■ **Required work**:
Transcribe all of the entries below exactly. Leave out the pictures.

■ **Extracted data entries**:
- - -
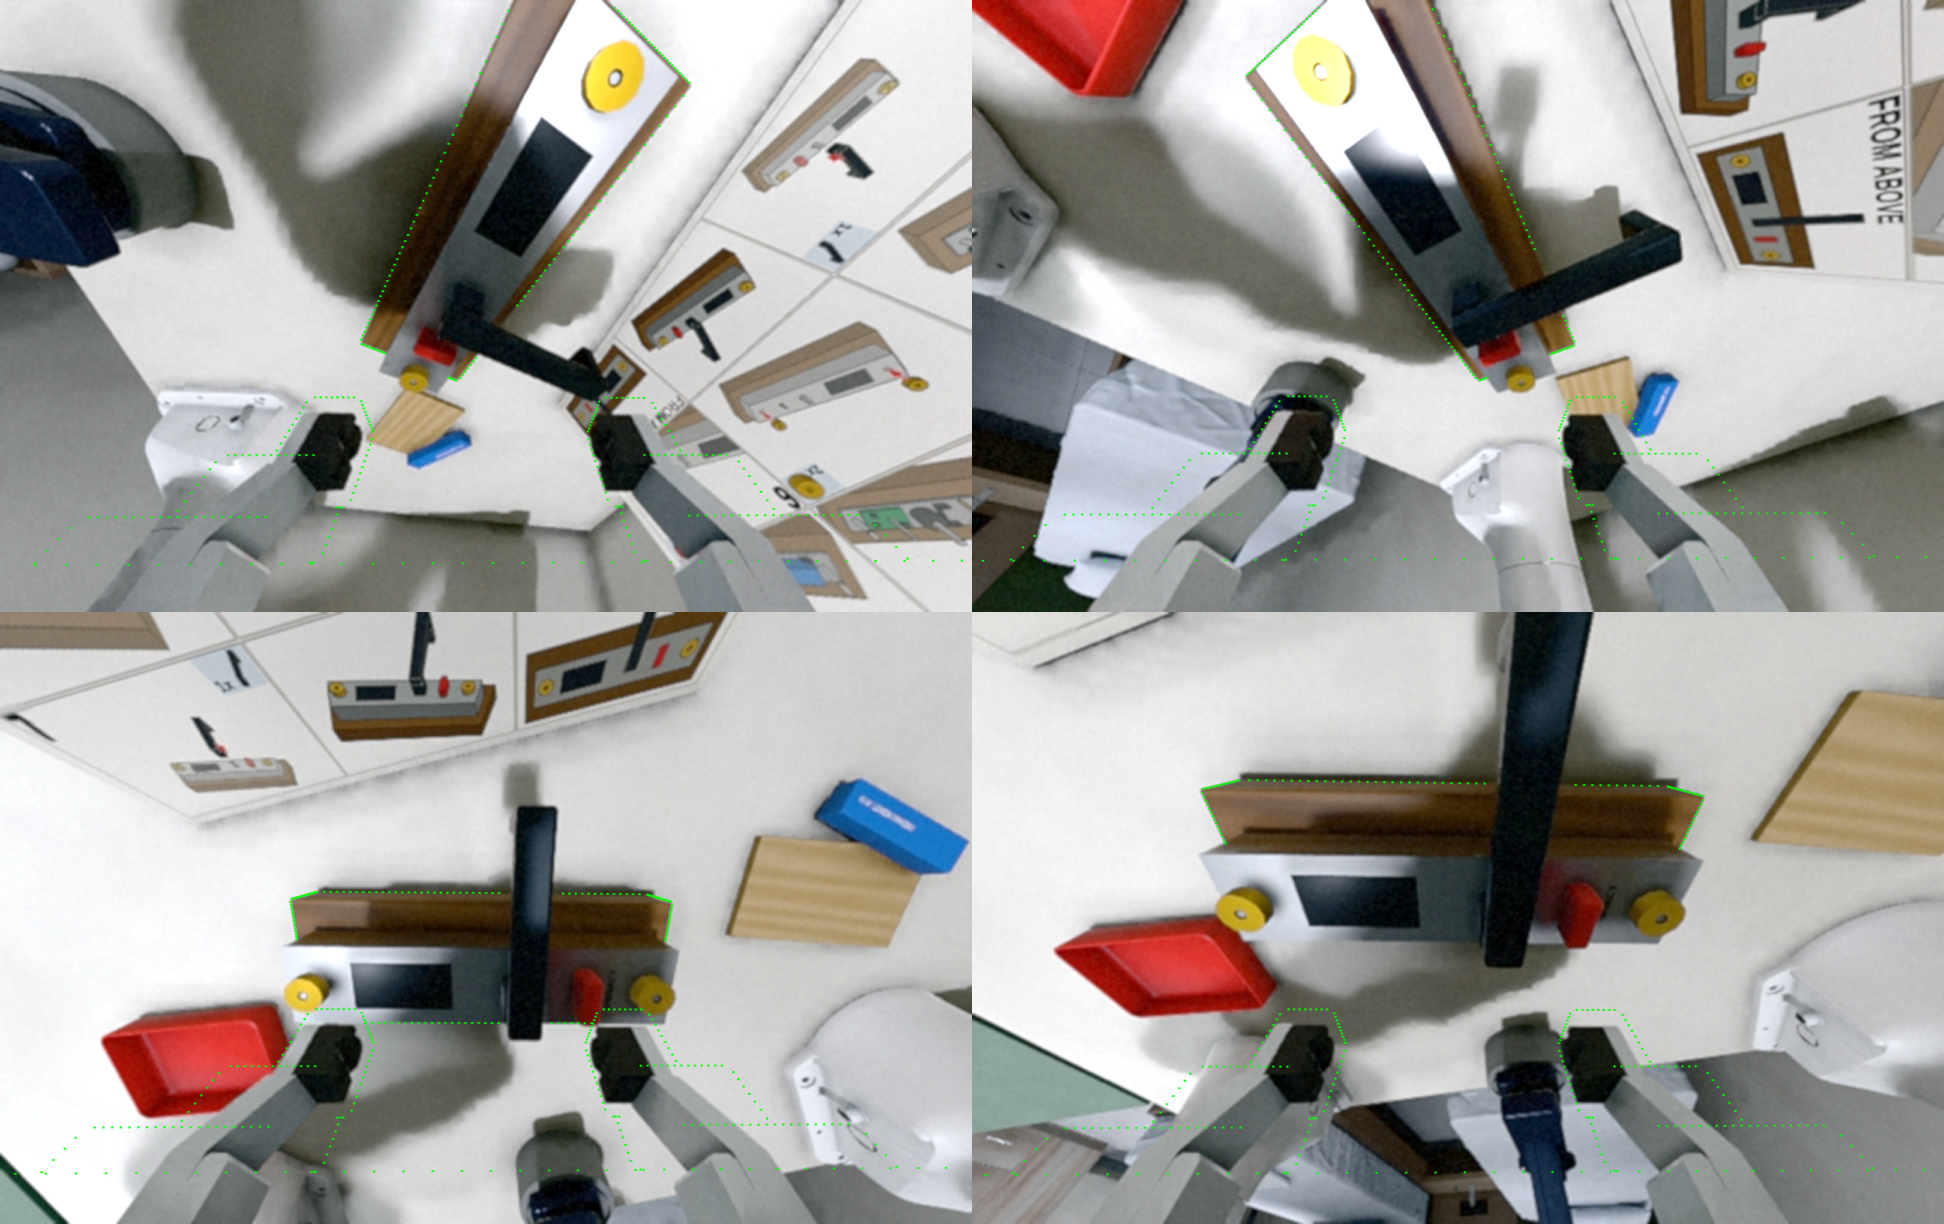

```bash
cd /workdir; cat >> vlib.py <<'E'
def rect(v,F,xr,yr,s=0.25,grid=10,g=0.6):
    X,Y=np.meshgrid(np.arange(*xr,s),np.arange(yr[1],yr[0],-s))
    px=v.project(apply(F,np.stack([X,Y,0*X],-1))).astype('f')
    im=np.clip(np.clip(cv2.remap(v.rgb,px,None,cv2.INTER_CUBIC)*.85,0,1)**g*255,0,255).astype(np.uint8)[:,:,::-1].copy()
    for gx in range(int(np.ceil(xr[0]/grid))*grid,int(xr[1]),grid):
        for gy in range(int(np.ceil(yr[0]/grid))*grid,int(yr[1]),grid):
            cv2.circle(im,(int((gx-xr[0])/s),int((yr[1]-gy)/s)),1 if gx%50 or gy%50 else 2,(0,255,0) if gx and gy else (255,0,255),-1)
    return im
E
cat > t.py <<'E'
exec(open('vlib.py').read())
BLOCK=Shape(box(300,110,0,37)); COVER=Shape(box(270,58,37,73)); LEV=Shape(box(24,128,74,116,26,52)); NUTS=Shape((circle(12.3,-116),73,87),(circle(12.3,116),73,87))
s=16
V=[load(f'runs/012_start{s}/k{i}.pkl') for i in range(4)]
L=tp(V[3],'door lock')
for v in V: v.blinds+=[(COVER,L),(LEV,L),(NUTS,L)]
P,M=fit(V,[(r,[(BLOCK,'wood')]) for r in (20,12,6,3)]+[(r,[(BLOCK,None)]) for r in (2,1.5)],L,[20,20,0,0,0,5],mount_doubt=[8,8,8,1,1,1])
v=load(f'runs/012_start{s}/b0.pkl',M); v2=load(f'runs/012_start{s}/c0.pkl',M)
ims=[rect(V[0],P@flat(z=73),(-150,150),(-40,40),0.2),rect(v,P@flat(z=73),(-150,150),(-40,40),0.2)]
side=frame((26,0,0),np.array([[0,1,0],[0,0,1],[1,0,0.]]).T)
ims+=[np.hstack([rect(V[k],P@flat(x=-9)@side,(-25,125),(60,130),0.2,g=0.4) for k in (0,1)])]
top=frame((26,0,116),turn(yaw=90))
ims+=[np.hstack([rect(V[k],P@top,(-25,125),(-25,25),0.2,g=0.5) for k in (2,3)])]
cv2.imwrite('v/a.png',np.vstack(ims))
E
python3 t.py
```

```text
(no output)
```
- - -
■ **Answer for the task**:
```bash
cd /workdir; cat >> vlib.py <<'E'
def rect(v,F,xr,yr,s=0.25,grid=10,g=0.6):
    X,Y=np.meshgrid(np.arange(*xr,s),np.arange(yr[1],yr[0],-s))
    px=v.project(apply(F,np.stack([X,Y,0*X],-1))).astype('f')
    im=np.clip(np.clip(cv2.remap(v.rgb,px,None,cv2.INTER_CUBIC)*.85,0,1)**g*255,0,255).astype(np.uint8)[:,:,::-1].copy()
    for gx in range(int(np.ceil(xr[0]/grid))*grid,int(xr[1]),grid):
        for gy in range(int(np.ceil(yr[0]/grid))*grid,int(yr[1]),grid):
            cv2.circle(im,(int((gx-xr[0])/s),int((yr[1]-gy)/s)),1 if gx%50 or gy%50 else 2,(0,255,0) if gx and gy else (255,0,255),-1)
    return im
E
cat > t.py <<'E'
exec(open('vlib.py').read())
BLOCK=Shape(box(300,110,0,37)); COVER=Shape(box(270,58,37,73)); LEV=Shape(box(24,128,74,116,26,52)); NUTS=Shape((circle(12.3,-116),73,87),(circle(12.3,116),73,87))
s=16
V=[load(f'runs/012_start{s}/k{i}.pkl') for i in range(4)]
L=tp(V[3],'door lock')
for v in V: v.blinds+=[(COVER,L),(LEV,L),(NUTS,L)]
P,M=fit(V,[(r,[(BLOCK,'wood')]) for r in (20,12,6,3)]+[(r,[(BLOCK,None)]) for r in (2,1.5)],L,[20,20,0,0,0,5],mount_doubt=[8,8,8,1,1,1])
v=load(f'runs/012_start{s}/b0.pkl',M); v2=load(f'runs/012_start{s}/c0.pkl',M)
ims=[rect(V[0],P@flat(z=73),(-150,150),(-40,40),0.2),rect(v,P@flat(z=73),(-150,150),(-40,40),0.2)]
side=frame((26,0,0),np.array([[0,1,0],[0,0,1],[1,0,0.]]).T)
ims+=[np.hstack([rect(V[k],P@flat(x=-9)@side,(-25,125),(60,130),0.2,g=0.4) for k in (0,1)])]
top=frame((26,0,116),turn(yaw=90))
ims+=[np.hstack([rect(V[k],P@top,(-25,125),(-25,25),0.2,g=0.5) for k in (2,3)])]
cv2.imwrite('v/a.png',np.vstack(ims))
E
python3 t.py
```

```text
(no output)
```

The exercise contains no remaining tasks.